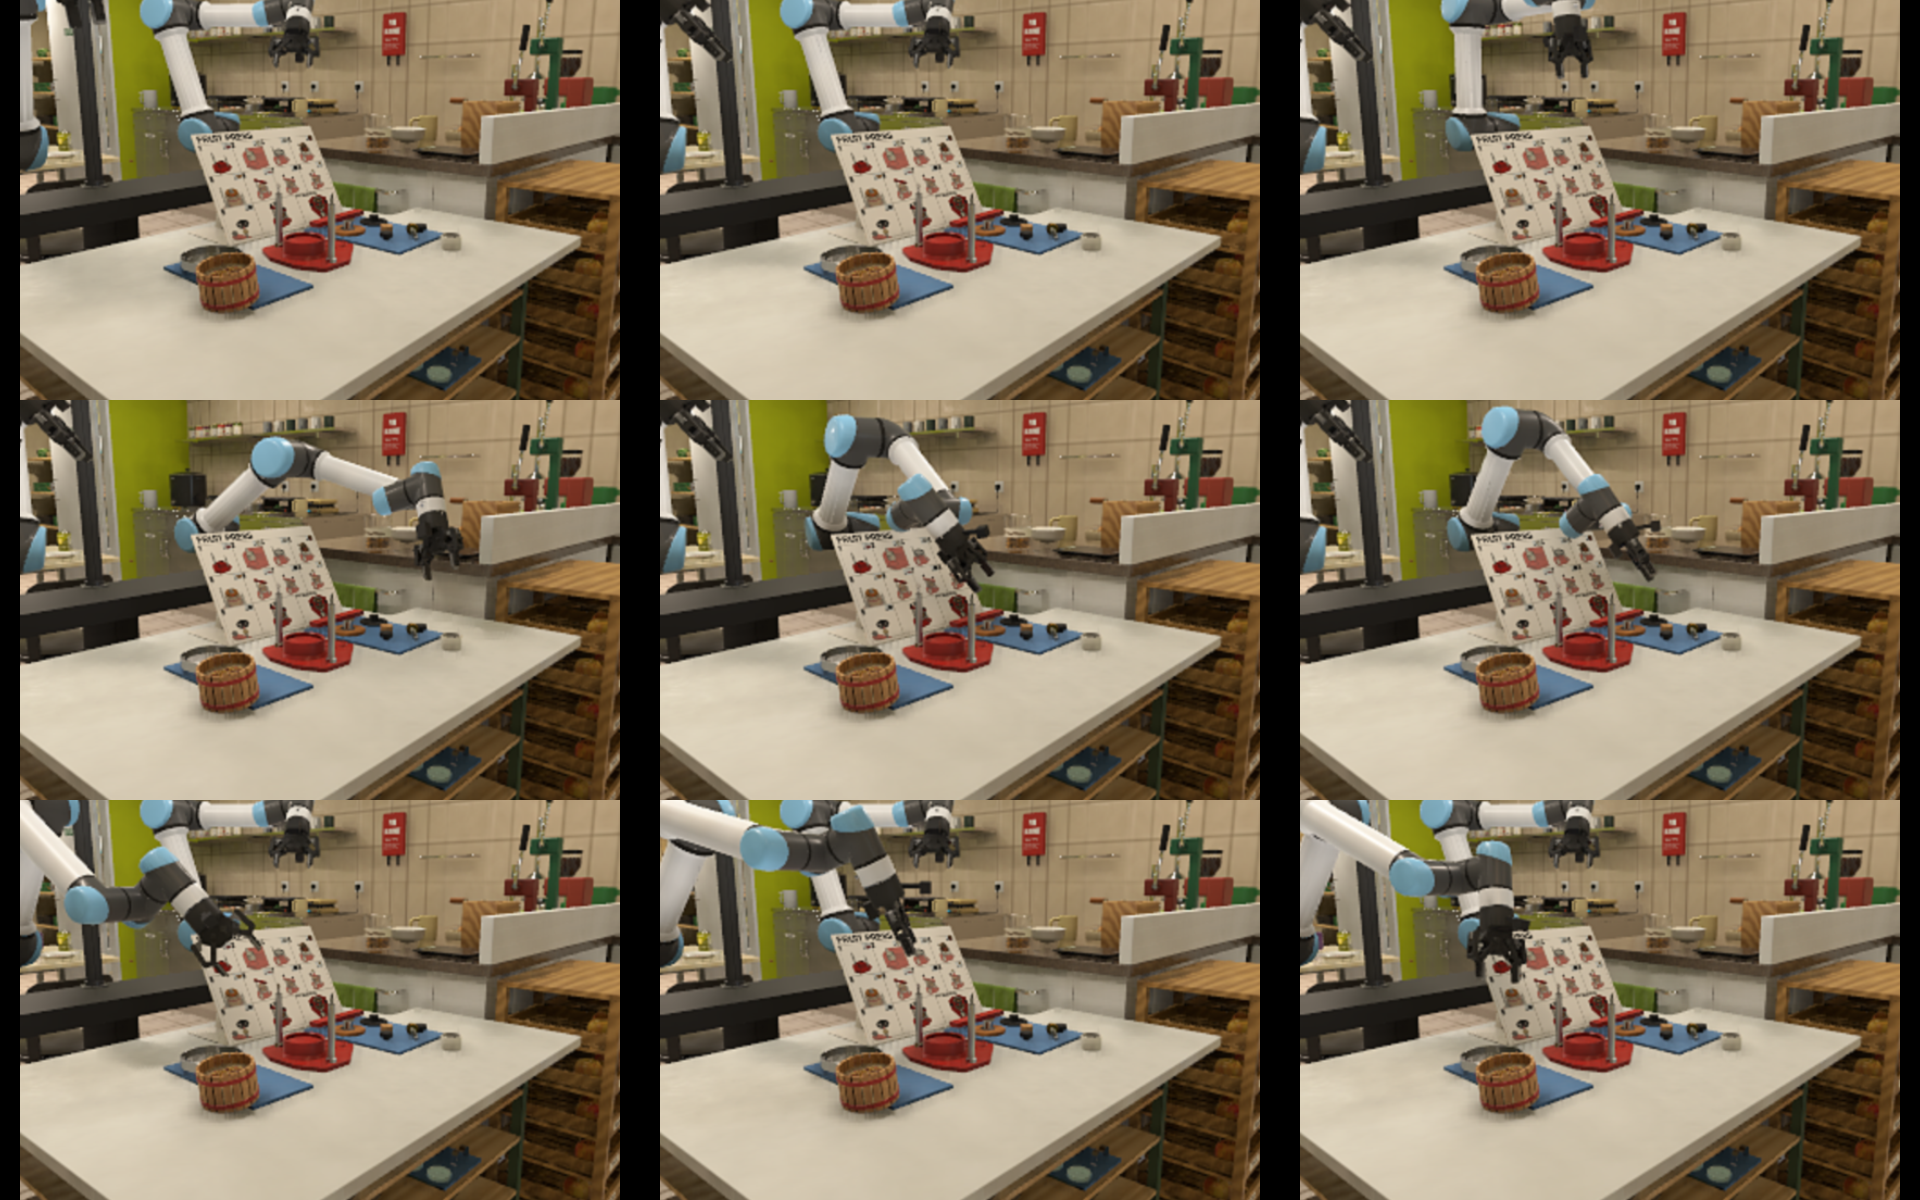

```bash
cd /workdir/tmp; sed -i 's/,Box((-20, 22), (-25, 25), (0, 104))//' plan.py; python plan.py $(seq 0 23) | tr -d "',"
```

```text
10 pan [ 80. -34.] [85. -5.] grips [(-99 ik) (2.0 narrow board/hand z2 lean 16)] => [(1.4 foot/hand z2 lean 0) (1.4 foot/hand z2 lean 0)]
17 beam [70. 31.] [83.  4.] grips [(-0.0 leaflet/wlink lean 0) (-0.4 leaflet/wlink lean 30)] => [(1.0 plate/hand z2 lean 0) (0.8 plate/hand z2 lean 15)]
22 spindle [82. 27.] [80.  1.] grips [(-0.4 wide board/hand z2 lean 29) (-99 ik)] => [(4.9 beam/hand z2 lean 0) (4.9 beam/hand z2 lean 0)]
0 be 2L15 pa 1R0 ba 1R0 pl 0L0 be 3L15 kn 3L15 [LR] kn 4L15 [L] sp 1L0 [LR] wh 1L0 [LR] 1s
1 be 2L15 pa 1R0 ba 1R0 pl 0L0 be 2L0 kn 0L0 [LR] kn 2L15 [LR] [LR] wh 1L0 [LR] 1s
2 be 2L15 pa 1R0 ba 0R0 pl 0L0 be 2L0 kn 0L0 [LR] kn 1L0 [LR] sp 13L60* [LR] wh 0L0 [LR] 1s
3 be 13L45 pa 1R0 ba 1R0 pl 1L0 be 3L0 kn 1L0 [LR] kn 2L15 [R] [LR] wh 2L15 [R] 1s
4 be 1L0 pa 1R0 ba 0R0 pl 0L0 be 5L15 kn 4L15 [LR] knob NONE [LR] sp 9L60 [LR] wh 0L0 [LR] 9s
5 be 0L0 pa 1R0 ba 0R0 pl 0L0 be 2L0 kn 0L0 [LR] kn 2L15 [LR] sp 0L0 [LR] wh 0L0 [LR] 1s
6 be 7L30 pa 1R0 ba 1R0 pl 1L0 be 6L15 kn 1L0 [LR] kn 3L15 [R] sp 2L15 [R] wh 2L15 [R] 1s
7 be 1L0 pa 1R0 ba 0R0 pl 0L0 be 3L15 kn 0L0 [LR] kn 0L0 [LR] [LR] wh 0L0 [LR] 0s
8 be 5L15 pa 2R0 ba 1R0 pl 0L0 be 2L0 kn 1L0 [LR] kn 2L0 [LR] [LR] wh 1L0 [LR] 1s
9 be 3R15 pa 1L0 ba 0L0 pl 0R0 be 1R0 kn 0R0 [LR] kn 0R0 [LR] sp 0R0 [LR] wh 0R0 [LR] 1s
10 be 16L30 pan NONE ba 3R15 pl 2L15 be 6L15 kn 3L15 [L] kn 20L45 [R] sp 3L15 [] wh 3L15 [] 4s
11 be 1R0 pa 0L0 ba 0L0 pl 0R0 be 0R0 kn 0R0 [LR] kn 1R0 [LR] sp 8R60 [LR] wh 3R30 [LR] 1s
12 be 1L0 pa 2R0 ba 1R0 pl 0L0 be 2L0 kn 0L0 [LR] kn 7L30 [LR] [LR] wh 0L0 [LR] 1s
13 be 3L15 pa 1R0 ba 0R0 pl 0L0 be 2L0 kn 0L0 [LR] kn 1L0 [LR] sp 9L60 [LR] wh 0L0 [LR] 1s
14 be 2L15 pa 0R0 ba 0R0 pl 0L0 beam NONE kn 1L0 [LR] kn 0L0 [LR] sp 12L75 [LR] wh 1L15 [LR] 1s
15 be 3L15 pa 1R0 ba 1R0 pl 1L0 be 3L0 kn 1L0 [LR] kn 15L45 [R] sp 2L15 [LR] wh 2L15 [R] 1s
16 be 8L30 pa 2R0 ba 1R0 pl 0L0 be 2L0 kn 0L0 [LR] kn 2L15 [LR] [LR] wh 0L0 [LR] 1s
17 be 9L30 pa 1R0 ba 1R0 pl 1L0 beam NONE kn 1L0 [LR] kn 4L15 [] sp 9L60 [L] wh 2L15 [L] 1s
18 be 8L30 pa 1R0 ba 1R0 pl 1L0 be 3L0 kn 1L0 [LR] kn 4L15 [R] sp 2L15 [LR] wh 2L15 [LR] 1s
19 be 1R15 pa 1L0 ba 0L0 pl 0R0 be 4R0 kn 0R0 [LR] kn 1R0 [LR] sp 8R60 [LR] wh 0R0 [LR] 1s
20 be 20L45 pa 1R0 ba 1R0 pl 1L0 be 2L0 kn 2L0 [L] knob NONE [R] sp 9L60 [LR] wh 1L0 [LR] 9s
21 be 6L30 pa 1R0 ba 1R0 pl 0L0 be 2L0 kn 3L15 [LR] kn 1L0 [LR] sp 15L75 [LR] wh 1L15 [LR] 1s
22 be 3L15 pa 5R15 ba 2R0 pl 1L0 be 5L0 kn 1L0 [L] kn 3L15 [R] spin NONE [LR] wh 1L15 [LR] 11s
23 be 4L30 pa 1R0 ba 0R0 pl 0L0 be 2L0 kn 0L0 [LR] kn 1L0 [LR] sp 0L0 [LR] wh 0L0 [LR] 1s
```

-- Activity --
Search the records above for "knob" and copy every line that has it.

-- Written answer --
4 be 1L0 pa 1R0 ba 0R0 pl 0L0 be 5L15 kn 4L15 [LR] knob NONE [LR] sp 9L60 [LR] wh 0L0 [LR] 9s
20 be 20L45 pa 1R0 ba 1R0 pl 1L0 be 2L0 kn 2L0 [L] knob NONE [R] sp 9L60 [LR] wh 1L0 [LR] 9s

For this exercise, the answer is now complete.